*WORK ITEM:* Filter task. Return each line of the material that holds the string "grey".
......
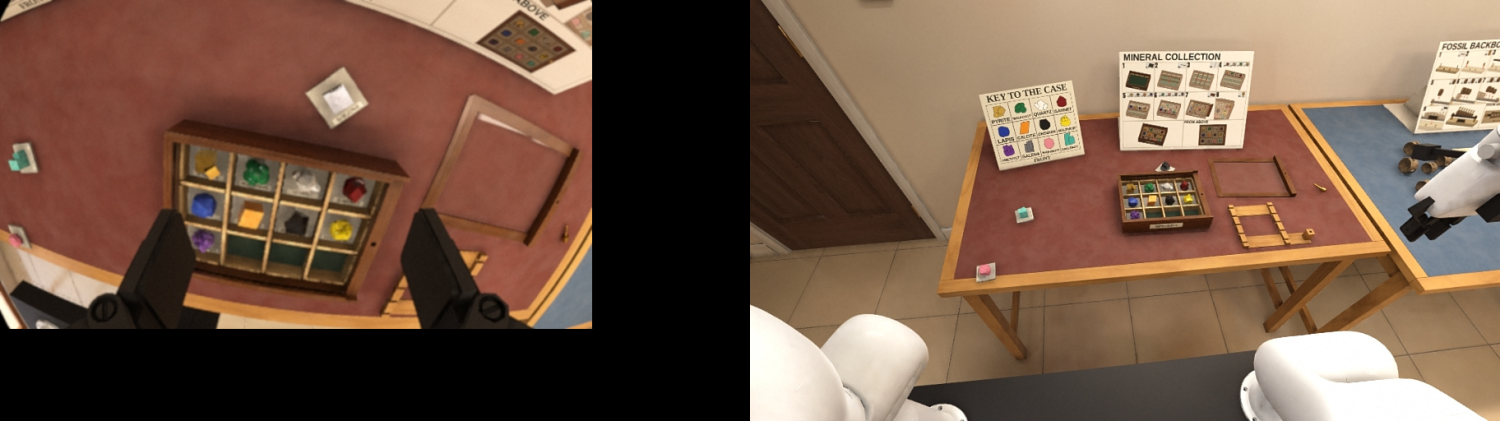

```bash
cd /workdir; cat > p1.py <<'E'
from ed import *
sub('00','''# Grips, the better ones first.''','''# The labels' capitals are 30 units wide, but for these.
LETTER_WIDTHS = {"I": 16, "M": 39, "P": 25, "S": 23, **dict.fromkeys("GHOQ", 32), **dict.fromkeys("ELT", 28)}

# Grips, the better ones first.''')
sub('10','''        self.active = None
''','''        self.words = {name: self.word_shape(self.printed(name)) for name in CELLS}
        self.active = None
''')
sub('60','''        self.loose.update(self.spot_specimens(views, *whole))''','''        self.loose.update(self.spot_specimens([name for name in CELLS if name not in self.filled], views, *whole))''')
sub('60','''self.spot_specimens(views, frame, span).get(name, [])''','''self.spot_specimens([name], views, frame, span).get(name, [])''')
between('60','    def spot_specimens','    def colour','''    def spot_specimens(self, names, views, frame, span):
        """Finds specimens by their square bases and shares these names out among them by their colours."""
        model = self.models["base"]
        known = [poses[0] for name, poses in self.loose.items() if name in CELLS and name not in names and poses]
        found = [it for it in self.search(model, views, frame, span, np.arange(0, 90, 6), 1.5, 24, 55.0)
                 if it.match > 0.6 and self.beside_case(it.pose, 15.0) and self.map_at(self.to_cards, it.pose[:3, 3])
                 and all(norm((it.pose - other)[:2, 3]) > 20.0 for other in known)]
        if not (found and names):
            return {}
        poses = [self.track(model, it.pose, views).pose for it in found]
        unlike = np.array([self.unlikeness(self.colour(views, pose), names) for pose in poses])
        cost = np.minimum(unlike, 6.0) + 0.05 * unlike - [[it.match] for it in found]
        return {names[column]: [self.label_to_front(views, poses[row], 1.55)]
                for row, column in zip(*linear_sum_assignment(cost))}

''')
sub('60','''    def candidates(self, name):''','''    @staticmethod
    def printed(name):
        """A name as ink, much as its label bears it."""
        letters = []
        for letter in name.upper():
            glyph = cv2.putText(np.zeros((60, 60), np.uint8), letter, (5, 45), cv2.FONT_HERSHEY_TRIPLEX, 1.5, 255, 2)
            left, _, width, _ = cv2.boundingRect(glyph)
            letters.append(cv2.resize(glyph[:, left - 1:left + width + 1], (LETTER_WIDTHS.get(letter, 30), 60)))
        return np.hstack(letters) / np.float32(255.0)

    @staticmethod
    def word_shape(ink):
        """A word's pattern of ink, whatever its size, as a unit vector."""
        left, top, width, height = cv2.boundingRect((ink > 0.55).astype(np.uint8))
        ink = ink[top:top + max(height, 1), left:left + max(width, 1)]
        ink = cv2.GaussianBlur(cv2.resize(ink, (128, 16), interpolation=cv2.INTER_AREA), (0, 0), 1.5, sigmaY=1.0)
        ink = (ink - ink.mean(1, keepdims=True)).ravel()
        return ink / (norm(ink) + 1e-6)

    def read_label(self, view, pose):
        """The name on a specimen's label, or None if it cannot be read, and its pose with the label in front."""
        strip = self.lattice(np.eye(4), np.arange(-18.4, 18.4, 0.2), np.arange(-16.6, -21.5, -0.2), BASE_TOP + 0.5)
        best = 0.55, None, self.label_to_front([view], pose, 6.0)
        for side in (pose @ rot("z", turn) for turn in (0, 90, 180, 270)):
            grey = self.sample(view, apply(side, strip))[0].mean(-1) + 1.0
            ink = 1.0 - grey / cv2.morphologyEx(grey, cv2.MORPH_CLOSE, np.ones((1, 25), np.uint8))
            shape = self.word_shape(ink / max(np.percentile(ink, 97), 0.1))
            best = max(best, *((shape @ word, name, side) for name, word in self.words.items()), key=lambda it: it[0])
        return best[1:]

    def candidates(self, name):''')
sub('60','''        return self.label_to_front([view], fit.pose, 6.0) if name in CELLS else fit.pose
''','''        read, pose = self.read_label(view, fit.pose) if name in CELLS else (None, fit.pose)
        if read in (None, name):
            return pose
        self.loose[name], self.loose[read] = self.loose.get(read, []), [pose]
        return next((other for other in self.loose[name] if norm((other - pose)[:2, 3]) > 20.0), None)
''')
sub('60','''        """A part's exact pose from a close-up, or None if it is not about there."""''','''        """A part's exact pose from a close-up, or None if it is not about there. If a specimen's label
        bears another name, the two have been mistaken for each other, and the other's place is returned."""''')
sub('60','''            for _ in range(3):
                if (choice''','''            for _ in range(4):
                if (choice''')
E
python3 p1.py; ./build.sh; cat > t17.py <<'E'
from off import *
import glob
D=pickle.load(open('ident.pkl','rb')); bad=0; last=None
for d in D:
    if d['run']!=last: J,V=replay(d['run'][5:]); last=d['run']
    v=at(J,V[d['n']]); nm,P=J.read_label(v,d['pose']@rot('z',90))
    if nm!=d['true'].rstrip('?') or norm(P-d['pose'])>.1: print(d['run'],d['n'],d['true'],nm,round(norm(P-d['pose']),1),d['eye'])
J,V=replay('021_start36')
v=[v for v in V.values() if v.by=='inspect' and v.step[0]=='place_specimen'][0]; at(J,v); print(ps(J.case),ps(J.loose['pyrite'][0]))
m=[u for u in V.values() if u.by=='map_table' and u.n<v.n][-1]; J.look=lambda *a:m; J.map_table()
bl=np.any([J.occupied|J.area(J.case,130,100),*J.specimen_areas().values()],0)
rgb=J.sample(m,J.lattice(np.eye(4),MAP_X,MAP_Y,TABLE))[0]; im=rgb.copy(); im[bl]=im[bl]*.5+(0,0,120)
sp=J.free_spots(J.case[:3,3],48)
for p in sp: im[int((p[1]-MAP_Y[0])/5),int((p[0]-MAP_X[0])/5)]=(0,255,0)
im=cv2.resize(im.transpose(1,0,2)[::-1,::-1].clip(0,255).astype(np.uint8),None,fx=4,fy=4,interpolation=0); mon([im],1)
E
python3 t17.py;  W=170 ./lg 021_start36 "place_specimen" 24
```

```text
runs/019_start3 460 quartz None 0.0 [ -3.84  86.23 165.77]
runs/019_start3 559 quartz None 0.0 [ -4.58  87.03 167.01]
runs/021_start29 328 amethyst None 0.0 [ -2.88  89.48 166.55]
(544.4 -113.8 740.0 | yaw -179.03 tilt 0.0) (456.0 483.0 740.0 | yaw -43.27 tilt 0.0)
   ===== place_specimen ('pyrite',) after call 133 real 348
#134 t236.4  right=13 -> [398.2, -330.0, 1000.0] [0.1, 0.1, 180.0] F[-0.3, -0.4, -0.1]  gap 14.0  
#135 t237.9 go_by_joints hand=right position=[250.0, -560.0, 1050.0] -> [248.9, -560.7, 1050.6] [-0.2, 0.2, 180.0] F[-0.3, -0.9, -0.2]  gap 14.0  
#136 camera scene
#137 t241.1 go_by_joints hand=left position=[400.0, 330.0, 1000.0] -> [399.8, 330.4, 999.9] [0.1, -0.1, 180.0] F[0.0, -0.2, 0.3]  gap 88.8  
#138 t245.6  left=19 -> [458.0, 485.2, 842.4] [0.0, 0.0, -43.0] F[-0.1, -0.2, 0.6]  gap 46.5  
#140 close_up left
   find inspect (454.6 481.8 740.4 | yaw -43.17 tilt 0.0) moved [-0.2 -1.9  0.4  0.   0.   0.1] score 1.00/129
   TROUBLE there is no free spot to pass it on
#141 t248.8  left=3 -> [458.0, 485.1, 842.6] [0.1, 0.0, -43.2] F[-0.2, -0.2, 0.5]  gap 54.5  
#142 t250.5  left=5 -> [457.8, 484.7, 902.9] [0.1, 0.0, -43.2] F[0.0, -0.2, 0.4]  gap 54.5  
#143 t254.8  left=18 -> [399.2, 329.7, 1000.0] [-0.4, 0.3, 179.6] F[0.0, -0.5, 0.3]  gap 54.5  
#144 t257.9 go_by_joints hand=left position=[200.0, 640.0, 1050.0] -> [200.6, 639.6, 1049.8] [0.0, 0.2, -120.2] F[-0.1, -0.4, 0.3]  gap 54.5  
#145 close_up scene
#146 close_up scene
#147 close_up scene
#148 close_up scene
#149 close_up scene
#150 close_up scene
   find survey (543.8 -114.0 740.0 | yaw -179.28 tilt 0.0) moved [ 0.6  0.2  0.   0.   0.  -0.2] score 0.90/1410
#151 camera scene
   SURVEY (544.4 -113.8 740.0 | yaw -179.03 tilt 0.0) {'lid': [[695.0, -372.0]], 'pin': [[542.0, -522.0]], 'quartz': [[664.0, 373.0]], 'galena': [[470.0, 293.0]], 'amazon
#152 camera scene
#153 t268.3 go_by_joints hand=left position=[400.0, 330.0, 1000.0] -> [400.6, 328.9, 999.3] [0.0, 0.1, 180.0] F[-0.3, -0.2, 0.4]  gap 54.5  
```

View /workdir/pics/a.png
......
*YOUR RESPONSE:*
            grey = self.sample(view, apply(side, strip))[0].mean(-1) + 1.0
            ink = 1.0 - grey / cv2.morphologyEx(grey, cv2.MORPH_CLOSE, np.ones((1, 25), np.uint8))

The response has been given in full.